Crugg jumped to his feet and tried to look his mother in the eye as she stood, he managed about the middle of her throat (his mother was a very tall Gobliness, almost five feet!) “You see,” he screamed, gesturing wildly, “Are you all hearing this, the way this woman treats her only son, just cause she’s afraid some demon king is gonna come banging on the door.”
His mother looking around calmly, “Honey, who are you talking to?”
Crugg stopped, “Um…the birds?”
She looked at him for a moment, “Fine, if you come home, no more cellar, or chains, I’ll even let you go outside to play once in a while.”
Crugg took a long moment to consider that, until his stomach started rumbling, “Fine.”
His mother nodded, then turned around, “Good, now come and walk with mummy, and what were you doing with that log?”
Crugg mumbled something.
“Metermaids? What are Metermaids?”
Crugg sighed, “Mittermites mom, Mittermites, I was looking for Mittermites.

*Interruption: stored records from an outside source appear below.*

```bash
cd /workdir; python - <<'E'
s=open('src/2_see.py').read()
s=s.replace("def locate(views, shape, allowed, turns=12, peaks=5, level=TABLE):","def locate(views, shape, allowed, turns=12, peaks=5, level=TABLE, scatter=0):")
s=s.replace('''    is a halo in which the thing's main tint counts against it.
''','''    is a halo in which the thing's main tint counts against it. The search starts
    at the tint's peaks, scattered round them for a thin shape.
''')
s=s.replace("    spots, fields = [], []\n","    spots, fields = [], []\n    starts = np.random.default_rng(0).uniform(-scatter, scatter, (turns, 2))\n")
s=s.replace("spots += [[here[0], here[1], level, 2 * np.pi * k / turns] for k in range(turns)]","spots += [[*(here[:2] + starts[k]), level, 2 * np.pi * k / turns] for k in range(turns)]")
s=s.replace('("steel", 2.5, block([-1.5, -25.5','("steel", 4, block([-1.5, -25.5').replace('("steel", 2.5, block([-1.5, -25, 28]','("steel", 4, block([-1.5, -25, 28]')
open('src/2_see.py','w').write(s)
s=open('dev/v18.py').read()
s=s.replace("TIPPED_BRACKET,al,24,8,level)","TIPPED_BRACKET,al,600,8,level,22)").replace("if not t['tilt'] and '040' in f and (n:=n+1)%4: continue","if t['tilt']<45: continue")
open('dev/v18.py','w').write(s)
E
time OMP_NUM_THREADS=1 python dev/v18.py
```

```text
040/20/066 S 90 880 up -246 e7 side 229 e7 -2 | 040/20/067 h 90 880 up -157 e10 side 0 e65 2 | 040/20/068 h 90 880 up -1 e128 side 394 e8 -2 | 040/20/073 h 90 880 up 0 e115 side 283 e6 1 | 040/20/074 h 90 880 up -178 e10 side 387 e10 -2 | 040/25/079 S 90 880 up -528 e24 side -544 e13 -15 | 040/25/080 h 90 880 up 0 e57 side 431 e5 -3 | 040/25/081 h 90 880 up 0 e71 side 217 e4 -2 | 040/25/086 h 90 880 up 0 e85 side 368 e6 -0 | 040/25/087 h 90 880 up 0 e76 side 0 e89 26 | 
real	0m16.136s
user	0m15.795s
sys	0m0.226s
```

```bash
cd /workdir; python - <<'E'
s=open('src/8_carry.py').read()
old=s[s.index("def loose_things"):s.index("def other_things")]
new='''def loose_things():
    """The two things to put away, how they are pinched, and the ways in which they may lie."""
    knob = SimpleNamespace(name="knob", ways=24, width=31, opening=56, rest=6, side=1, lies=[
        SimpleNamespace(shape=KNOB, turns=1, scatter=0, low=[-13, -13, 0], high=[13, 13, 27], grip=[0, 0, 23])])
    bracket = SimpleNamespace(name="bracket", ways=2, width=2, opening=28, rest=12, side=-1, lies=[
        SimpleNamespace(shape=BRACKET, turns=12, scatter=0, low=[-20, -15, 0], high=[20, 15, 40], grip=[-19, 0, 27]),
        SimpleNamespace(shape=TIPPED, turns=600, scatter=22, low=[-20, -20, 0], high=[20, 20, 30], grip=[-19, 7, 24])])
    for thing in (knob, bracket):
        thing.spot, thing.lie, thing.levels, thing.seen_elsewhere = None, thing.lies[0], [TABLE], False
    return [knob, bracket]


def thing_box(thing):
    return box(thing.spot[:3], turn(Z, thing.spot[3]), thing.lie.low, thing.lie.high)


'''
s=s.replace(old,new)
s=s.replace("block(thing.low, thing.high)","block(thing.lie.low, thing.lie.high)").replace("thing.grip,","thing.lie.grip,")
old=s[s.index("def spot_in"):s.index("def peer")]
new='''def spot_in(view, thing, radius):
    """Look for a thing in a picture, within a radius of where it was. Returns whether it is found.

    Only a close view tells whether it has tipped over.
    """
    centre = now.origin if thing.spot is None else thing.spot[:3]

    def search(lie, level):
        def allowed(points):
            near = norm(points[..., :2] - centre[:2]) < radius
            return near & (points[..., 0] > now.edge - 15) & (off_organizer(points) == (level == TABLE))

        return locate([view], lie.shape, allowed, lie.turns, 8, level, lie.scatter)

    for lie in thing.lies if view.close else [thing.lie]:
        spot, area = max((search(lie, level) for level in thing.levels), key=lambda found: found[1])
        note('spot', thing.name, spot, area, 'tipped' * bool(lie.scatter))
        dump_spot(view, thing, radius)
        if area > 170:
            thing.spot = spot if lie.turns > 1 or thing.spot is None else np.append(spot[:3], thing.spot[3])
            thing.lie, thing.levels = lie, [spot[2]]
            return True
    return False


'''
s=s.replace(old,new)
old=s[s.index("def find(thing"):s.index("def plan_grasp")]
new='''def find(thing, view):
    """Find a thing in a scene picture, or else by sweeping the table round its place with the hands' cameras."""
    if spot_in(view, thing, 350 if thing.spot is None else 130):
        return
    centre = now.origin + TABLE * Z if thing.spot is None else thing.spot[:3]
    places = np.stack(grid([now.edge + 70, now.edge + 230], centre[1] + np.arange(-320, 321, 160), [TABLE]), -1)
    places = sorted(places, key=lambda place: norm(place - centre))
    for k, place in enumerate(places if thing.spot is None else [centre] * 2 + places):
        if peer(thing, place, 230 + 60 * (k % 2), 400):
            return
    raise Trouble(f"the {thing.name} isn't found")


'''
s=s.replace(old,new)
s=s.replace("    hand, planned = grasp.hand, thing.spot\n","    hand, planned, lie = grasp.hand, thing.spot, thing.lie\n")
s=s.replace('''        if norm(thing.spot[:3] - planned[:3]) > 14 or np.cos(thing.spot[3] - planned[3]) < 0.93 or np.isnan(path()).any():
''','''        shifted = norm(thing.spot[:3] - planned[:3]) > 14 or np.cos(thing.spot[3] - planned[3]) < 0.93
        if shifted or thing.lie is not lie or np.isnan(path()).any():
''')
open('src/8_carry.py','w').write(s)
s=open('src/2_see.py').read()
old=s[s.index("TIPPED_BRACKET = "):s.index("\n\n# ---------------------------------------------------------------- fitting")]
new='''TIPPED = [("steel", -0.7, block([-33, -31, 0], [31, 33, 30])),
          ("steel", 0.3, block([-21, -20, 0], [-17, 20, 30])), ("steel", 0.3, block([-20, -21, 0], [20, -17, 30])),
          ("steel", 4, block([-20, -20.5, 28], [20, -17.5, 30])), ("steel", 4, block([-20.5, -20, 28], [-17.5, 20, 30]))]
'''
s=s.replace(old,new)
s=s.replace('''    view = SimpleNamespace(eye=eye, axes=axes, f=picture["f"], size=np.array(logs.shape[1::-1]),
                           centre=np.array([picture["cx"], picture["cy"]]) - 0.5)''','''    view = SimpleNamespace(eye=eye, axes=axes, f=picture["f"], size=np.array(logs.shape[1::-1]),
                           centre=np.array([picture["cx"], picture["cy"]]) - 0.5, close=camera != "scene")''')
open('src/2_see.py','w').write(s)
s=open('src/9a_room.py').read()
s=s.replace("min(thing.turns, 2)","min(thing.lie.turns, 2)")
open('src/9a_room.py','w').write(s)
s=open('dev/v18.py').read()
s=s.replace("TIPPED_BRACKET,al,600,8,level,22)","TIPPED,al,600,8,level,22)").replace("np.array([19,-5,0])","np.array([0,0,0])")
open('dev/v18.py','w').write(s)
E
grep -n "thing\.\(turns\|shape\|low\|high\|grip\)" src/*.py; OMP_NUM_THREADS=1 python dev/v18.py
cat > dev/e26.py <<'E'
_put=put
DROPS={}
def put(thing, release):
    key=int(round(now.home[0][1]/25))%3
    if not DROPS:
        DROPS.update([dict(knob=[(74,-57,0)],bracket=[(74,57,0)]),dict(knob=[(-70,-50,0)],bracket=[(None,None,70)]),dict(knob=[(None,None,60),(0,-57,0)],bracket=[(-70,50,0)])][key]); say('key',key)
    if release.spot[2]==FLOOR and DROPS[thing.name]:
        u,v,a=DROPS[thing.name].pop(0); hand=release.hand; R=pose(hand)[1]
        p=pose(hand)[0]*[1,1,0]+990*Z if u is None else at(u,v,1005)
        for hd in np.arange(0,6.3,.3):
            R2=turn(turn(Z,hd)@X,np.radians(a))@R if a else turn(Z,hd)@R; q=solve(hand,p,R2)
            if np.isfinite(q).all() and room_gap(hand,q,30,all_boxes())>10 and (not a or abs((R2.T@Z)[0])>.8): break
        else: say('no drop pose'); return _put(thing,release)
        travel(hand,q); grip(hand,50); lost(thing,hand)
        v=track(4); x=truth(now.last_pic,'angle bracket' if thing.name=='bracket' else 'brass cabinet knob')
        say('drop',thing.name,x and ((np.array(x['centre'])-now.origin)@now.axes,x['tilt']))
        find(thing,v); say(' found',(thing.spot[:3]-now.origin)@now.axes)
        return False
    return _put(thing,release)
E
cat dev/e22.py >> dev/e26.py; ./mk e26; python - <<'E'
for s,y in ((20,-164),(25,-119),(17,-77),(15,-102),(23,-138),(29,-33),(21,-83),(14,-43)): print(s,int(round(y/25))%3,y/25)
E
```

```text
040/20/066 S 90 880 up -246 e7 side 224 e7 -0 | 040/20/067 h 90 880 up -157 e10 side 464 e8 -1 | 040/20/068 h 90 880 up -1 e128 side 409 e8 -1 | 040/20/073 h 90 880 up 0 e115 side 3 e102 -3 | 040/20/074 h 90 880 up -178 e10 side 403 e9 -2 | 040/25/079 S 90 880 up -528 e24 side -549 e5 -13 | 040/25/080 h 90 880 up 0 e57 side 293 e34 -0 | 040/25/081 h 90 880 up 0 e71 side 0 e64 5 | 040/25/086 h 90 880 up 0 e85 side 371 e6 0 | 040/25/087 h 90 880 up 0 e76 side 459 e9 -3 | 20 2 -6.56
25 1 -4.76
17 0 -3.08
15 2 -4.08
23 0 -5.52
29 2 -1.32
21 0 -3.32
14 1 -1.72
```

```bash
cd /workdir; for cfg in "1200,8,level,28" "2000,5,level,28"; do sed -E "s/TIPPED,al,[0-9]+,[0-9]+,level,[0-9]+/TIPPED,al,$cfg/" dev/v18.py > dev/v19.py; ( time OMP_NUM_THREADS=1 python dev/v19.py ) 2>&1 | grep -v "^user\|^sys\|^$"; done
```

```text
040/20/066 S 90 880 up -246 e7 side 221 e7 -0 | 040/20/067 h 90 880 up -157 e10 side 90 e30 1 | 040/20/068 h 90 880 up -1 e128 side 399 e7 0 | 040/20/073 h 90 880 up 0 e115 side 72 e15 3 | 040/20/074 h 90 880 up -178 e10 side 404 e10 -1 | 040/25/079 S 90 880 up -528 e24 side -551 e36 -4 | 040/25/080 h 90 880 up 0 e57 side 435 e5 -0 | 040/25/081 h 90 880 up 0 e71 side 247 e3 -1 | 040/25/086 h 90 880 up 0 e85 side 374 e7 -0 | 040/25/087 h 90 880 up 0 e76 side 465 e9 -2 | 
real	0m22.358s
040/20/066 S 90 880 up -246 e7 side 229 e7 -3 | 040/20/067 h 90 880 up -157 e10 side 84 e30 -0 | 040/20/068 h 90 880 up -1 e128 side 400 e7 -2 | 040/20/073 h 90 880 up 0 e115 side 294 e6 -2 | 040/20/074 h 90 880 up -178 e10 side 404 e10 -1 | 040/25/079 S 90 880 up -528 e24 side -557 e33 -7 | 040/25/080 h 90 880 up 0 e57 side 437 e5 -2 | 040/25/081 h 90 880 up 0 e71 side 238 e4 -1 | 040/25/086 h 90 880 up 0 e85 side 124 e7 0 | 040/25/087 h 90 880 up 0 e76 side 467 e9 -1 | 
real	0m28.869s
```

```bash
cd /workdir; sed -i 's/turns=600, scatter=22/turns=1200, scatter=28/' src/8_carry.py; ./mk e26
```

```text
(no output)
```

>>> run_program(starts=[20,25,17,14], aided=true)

I was hungry.”
His mother looked concerned for a moment, then said, “Darling, Mittermites don’t eat wood.”

As the pair left the clearing two tall men faded into visibility, “That was him Curtis? That mewling brat was Gordon’s son?” Said the stouter one; rubbing his cliché black villain gottee with one hand.
“Indeed,” said the other, slimmer man, his long blonde hair blowing in a non-existent wind, “That was him Henry.”
“Tell me your joking; we’re talking about the son of Gordon, King of the Nine Hundred Thousand Hells.”
Curtis shook his head, his curly hair bouncing, “No, didn’t you recognize the caretaker?”
Henry nodded, “Yes his mother, she hasn’t taught him a single cantrip, he might as well be any other goblin brat!”
Curtis sighed and ran a hand through his short brown hair, “What do you want to do?”
Henry frowned, “We’ll have to take matters into our own hands, get him a book, I don’t care how, just as long as he doesn’t know who it’s from.”
“You don’t mean,” Curtis gasped, “One of those books?”
“Yes, I do.” Henry said, then stepped back into hell.